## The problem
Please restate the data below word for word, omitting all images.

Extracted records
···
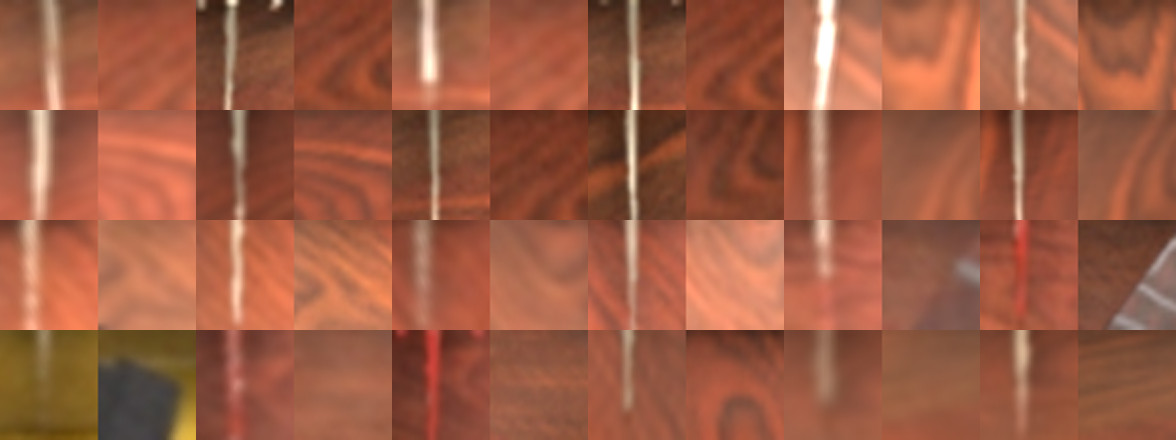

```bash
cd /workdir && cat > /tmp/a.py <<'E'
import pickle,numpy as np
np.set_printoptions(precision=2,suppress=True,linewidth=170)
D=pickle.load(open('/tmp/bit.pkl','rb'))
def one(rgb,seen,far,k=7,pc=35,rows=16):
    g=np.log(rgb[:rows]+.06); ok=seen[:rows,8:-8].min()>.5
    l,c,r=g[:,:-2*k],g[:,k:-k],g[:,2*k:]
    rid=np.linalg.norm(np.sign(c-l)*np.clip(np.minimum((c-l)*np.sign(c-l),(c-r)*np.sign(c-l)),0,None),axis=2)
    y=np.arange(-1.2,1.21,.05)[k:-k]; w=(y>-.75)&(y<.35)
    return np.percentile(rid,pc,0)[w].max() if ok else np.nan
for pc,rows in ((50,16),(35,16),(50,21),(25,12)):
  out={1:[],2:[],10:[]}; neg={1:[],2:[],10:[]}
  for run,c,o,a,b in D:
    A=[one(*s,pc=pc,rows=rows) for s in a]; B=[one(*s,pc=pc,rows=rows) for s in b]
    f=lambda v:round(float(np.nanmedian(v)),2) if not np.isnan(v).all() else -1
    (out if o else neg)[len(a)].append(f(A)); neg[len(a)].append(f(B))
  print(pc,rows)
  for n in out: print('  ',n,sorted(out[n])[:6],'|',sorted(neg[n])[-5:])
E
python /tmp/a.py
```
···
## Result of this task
```bash
cd /workdir && cat > /tmp/a.py <<'E'
import pickle,numpy as np
np.set_printoptions(precision=2,suppress=True,linewidth=170)
D=pickle.load(open('/tmp/bit.pkl','rb'))
def one(rgb,seen,far,k=7,pc=35,rows=16):
    g=np.log(rgb[:rows]+.06); ok=seen[:rows,8:-8].min()>.5
    l,c,r=g[:,:-2*k],g[:,k:-k],g[:,2*k:]
    rid=np.linalg.norm(np.sign(c-l)*np.clip(np.minimum((c-l)*np.sign(c-l),(c-r)*np.sign(c-l)),0,None),axis=2)
    y=np.arange(-1.2,1.21,.05)[k:-k]; w=(y>-.75)&(y<.35)
    return np.percentile(rid,pc,0)[w].max() if ok else np.nan
for pc,rows in ((50,16),(35,16),(50,21),(25,12)):
  out={1:[],2:[],10:[]}; neg={1:[],2:[],10:[]}
  for run,c,o,a,b in D:
    A=[one(*s,pc=pc,rows=rows) for s in a]; B=[one(*s,pc=pc,rows=rows) for s in b]
    f=lambda v:round(float(np.nanmedian(v)),2) if not np.isnan(v).all() else -1
    (out if o else neg)[len(a)].append(f(A)); neg[len(a)].append(f(B))
  print(pc,rows)
  for n in out: print('  ',n,sorted(out[n])[:6],'|',sorted(neg[n])[-5:])
E
python /tmp/a.py
```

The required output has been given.